Radha Kumar
Assistant Professor, History
Degree
Ph.D., Princeton University, 2015
Specialties
Modern South Asia: policing and sovereignty, legal history, colonial and post-colonial politics
Courses
HST 122 Global History: 1750 to the present
HST 328 Ancient and Medieval India
HST 329 Making of Modern India
HST 300 Religion in South Asian Politics
HST 372 Caste & Inequality in Modern India.
HST 401 (Undergraduate Research Seminar) The Colonial City
Biography
Radha Kumar is a historian of colonial and
postcolonial South Asia, focusing on the Tamil-speaking regions of southern
India. Her first book, Police Matters: The Everyday State and Caste Politics
in South India, 1900-1975 (forthcoming, Cornell University Press, 2021),
draws on previously unexplored police records to examine the close ties between
police and caste authority that were displayed at everyday as well as
exceptional moments through much of the twentieth century.
She has commenced work on a second project on the
Kaveri river dispute in southern India.
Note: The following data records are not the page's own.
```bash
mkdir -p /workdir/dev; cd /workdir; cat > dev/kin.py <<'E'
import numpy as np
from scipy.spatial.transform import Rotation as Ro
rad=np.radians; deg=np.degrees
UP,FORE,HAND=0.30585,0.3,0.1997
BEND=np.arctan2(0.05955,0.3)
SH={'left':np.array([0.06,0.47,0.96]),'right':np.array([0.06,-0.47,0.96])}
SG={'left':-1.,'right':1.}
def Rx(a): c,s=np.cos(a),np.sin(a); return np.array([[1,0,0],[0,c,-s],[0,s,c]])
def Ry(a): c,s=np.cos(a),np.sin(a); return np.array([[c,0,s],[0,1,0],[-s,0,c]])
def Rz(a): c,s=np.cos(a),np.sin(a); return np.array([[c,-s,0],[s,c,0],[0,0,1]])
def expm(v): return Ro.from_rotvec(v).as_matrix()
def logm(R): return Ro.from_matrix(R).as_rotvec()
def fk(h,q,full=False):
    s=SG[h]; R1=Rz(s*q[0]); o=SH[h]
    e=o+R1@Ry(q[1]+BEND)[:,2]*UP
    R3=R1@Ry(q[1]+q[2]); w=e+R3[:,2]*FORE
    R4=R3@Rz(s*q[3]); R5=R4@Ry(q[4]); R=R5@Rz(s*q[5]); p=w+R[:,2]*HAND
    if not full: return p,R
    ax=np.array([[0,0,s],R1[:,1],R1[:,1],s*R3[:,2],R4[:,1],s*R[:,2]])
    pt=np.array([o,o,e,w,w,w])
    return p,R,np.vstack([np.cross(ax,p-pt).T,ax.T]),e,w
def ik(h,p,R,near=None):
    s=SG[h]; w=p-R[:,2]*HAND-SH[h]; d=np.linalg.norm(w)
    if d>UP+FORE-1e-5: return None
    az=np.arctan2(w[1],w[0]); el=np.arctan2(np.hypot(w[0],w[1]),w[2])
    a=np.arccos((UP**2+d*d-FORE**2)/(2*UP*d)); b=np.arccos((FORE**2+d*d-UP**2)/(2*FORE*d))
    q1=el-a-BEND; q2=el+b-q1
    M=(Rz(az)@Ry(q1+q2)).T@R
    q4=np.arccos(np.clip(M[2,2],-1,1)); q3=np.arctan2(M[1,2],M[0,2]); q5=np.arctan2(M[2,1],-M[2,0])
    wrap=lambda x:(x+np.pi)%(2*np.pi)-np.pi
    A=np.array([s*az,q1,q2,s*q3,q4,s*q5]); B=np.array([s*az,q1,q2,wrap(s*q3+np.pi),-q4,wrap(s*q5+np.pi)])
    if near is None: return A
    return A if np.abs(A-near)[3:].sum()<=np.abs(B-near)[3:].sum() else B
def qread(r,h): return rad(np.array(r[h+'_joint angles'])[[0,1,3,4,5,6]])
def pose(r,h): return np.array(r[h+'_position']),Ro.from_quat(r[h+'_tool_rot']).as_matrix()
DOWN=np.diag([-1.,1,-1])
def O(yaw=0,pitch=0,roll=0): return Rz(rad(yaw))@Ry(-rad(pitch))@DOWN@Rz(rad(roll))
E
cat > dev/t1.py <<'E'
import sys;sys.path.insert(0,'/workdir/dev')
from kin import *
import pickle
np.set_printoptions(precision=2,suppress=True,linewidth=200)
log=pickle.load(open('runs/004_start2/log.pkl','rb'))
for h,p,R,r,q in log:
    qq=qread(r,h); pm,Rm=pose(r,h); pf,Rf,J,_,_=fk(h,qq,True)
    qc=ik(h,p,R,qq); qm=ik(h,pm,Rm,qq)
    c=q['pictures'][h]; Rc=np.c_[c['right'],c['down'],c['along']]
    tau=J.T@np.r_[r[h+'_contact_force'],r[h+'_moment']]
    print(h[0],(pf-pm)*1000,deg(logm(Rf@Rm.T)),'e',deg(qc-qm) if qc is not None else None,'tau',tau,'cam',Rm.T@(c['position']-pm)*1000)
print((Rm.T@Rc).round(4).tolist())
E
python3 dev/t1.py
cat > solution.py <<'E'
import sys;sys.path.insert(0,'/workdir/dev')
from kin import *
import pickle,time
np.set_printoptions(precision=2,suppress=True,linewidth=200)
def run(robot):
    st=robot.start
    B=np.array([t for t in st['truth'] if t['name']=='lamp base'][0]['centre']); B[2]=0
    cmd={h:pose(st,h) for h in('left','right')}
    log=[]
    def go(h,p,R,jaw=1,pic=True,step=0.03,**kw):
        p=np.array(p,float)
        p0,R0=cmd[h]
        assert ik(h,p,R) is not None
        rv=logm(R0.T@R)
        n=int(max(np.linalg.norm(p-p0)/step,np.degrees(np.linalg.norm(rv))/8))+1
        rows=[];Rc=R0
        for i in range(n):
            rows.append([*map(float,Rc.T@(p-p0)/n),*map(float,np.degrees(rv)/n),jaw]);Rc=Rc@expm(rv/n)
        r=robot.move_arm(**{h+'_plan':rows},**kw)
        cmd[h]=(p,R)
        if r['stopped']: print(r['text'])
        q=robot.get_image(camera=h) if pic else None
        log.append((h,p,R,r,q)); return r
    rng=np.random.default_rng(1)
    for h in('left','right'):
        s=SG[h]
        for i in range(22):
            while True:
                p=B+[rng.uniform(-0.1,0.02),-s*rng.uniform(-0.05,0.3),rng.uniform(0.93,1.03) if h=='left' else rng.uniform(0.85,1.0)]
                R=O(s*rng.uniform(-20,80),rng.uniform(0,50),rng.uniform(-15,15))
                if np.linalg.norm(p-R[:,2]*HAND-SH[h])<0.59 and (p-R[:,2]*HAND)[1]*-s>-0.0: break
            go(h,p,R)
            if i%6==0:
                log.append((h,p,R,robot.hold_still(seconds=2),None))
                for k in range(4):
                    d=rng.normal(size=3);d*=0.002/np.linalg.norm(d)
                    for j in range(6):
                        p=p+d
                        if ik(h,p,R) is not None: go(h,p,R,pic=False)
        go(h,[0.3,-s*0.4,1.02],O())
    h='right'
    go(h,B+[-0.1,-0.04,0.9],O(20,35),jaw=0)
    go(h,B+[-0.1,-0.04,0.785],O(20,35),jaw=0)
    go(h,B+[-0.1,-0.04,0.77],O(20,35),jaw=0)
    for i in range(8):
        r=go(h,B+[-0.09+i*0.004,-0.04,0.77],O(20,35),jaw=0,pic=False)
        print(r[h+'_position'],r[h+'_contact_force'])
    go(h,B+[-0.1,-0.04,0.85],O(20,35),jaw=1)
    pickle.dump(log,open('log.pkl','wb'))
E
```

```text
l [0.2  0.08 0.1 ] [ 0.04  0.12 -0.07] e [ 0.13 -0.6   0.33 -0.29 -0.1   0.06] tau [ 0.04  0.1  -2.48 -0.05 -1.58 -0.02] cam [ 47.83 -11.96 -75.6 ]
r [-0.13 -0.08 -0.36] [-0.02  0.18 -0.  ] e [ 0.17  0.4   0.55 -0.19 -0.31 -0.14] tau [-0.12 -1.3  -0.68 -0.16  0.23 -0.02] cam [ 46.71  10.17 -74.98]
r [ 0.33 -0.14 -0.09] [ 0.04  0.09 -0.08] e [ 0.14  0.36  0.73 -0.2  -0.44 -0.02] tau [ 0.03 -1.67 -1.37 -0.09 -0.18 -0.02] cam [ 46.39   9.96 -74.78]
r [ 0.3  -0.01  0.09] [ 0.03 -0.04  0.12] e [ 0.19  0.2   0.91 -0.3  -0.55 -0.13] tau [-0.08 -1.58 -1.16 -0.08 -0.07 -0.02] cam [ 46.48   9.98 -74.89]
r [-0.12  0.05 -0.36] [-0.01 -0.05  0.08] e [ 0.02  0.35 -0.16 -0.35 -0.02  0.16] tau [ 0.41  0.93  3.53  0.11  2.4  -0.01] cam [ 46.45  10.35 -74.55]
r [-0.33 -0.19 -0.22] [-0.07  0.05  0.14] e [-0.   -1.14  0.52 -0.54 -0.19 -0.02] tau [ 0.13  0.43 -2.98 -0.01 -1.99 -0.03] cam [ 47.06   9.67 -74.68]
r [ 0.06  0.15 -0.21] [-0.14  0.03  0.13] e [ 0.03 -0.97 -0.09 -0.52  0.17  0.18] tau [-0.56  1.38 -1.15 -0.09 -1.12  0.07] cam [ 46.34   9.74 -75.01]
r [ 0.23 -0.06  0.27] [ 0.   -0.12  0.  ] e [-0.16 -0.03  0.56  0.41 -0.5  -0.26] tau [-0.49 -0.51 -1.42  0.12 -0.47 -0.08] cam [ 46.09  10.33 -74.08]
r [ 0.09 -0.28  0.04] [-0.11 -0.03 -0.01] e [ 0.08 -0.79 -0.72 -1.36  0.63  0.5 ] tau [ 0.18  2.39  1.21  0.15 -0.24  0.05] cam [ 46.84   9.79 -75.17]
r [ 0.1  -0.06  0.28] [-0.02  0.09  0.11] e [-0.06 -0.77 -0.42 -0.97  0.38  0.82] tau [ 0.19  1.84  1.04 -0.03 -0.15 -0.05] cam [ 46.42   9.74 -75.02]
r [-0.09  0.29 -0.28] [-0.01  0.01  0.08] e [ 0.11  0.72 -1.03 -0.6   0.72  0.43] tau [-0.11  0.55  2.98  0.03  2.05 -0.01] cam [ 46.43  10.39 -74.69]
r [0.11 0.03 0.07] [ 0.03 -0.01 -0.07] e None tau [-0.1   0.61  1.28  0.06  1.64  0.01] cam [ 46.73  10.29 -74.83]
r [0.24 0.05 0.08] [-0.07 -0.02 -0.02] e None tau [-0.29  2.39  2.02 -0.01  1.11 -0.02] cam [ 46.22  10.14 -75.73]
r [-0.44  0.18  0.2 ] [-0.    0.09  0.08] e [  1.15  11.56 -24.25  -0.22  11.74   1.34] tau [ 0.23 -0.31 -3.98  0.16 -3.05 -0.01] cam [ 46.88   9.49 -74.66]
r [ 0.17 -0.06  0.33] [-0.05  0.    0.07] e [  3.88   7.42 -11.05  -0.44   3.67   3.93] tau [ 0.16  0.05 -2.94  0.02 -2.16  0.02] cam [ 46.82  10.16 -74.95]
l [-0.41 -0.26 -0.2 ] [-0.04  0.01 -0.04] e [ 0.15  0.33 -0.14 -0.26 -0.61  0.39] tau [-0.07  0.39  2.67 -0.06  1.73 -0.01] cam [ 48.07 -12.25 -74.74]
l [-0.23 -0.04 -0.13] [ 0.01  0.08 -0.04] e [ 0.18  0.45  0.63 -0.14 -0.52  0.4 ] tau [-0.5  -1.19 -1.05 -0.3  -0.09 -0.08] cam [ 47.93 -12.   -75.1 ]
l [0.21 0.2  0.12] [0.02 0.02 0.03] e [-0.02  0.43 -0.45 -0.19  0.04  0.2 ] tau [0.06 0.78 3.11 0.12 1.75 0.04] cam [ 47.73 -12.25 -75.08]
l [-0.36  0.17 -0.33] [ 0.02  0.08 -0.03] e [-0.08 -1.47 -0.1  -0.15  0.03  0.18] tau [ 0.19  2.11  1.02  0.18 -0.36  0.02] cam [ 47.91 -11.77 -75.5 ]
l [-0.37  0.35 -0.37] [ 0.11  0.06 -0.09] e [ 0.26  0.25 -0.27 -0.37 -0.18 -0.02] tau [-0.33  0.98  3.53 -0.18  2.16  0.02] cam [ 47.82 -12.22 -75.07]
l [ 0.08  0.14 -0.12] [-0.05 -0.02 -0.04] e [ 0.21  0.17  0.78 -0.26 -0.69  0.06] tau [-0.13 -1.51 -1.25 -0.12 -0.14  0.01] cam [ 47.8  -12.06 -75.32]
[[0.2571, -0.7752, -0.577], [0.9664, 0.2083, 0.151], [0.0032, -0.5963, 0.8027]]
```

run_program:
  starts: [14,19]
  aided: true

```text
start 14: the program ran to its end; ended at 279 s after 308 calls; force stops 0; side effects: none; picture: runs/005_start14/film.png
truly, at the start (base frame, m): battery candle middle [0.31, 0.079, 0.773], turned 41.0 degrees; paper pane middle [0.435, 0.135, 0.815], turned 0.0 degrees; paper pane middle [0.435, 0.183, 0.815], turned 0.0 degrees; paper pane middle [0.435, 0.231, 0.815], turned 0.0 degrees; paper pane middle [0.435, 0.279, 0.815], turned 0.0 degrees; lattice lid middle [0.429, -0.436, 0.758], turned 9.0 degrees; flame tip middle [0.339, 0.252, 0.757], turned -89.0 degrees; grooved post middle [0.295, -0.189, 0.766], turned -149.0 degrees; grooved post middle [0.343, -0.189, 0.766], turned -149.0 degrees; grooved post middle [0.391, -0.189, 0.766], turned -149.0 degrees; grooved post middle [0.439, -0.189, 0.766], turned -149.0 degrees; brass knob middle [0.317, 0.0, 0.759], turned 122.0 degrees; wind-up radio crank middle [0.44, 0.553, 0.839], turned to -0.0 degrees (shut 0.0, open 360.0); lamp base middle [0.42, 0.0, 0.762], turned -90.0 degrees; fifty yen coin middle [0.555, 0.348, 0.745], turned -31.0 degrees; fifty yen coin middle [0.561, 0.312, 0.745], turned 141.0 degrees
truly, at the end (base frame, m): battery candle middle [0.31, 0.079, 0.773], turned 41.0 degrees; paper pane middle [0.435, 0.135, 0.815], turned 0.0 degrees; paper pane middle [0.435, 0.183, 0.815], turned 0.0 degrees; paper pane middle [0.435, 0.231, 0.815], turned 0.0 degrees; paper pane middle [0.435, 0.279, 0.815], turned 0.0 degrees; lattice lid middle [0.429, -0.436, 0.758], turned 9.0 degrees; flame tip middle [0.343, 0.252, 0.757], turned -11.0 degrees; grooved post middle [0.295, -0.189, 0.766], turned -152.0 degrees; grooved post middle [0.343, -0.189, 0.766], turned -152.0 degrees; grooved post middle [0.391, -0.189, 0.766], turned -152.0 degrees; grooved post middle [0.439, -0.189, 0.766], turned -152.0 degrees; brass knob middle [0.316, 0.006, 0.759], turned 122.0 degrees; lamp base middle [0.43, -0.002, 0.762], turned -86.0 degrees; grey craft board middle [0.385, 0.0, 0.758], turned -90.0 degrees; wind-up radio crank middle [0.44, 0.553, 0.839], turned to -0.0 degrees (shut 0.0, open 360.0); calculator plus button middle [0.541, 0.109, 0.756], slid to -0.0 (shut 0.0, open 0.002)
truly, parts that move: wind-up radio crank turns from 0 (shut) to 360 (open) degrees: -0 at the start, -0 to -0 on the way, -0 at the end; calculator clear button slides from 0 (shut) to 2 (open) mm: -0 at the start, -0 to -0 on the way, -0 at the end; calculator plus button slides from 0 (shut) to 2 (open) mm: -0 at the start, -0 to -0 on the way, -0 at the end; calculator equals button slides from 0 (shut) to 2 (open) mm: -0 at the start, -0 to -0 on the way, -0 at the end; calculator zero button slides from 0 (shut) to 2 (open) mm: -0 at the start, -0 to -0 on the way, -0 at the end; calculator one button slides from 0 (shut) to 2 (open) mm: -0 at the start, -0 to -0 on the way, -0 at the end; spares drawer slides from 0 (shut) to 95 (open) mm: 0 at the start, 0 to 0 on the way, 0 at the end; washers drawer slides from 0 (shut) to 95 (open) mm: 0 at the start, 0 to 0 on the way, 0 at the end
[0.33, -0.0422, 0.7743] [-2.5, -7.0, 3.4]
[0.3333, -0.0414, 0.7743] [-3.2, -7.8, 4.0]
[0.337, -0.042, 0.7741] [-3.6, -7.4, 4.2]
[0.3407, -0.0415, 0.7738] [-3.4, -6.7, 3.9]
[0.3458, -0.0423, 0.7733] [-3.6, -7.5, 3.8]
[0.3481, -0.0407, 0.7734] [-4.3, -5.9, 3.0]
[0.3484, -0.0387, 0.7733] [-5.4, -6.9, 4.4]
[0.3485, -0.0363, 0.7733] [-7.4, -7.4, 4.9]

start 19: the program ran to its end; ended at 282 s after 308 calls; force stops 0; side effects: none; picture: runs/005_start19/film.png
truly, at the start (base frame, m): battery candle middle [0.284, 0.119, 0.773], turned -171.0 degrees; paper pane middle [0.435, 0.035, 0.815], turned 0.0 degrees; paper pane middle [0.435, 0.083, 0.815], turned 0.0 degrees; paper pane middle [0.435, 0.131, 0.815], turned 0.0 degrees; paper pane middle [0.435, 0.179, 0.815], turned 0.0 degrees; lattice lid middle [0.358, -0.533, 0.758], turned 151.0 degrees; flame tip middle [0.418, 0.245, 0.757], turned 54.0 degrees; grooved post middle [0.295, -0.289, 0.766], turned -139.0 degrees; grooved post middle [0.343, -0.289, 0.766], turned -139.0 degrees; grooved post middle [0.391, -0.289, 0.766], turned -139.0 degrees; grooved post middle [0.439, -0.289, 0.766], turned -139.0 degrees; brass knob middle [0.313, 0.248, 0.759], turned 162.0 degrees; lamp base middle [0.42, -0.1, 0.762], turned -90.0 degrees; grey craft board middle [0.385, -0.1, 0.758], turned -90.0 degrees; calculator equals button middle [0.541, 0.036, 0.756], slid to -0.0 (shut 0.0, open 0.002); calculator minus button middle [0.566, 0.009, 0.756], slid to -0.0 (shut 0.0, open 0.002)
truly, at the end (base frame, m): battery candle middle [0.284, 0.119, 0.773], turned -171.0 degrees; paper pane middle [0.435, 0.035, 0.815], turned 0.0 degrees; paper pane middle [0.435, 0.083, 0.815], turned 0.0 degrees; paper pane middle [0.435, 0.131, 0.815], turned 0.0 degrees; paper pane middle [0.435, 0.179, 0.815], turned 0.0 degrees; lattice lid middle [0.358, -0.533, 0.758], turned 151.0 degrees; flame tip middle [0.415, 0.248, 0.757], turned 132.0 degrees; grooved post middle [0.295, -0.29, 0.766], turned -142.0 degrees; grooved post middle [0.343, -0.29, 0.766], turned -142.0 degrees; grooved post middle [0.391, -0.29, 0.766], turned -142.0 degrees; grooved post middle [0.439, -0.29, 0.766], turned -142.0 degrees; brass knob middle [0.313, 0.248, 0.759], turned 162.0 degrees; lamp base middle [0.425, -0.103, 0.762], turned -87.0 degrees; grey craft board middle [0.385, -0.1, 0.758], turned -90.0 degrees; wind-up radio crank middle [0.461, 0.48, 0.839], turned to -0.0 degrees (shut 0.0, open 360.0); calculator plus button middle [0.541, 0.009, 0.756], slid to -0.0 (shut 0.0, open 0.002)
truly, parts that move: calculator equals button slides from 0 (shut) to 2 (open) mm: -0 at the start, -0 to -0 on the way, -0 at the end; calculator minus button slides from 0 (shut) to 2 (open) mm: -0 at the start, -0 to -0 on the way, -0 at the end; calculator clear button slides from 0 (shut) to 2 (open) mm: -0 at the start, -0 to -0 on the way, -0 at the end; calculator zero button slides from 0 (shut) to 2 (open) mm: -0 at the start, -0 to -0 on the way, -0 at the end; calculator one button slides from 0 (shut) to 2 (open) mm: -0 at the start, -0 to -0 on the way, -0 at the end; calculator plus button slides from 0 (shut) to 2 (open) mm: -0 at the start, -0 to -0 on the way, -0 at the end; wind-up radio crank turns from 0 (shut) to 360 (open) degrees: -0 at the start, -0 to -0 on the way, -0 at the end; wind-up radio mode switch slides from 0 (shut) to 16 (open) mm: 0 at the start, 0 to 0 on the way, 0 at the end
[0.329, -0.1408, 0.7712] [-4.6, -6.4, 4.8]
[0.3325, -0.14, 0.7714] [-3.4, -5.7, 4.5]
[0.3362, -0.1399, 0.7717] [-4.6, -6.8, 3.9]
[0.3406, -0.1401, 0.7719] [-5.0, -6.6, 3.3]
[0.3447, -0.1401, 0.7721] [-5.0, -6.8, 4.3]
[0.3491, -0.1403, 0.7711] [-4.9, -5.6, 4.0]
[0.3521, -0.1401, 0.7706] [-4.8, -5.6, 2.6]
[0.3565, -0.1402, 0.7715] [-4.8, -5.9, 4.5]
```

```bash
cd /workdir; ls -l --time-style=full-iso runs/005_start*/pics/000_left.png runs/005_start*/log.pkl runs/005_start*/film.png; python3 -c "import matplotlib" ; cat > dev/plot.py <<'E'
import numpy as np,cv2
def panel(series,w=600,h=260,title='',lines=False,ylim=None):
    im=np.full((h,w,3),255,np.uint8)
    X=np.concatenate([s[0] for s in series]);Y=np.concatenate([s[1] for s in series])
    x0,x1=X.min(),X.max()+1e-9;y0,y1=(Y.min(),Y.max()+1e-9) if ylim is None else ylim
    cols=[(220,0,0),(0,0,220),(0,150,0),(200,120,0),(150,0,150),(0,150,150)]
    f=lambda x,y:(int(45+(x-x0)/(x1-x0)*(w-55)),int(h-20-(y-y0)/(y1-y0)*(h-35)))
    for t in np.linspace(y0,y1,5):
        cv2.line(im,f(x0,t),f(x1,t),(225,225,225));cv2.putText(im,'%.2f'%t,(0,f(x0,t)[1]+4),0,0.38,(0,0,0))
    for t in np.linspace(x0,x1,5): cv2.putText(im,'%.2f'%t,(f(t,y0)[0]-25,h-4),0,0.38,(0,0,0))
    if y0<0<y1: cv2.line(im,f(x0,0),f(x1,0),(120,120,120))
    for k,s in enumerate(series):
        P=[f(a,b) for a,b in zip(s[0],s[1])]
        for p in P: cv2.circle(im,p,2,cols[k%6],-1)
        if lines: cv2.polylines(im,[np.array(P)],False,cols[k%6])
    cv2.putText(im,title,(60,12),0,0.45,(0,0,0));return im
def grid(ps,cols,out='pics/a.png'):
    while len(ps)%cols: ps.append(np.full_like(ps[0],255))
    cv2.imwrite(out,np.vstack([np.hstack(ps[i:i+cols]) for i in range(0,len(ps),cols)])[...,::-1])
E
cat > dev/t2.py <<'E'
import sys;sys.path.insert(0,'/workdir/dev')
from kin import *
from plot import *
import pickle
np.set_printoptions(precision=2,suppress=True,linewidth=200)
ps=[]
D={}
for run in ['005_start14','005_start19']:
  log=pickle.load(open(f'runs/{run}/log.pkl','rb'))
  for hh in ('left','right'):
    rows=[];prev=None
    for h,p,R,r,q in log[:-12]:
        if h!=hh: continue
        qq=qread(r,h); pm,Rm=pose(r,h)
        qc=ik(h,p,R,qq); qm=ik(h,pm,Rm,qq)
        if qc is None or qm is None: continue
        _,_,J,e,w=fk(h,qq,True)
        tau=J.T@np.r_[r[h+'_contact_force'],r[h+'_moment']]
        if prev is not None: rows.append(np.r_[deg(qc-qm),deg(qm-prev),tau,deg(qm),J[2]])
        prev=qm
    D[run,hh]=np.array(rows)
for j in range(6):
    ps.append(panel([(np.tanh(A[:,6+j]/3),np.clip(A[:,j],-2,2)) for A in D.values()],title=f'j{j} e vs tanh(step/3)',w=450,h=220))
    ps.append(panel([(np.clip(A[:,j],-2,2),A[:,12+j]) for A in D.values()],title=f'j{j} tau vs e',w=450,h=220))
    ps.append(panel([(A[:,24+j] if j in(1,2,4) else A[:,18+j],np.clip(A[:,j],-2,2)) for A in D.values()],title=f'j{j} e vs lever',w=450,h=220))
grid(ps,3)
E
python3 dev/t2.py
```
The study will explore how colonial
subjects and postcolonial citizens made their claims to water, and to political
belonging, between the late-nineteenth and the early twenty-first centuries. At
Syracuse, she teaches courses on global history, Indian history from the
ancient period till the present day, and caste and religious politics in modern
India.
Publications
“Policing Everyday
Life: The FIR in the Tamil Countryside, c. 1900-1950,” Indian Economic and
Social History Review, 54, 3, 2017, pp. 361-87.
“Seeing Like a
Policeman: Everyday Violence in British India, c. 1900-1950,” in Dwyer,
Nettelbeck and Ryan eds Violence,
Colonialism and Empire in the Modern World, Cambridge Imperial and
Post-colonial Studies, Palgrave Macmillan, 2018.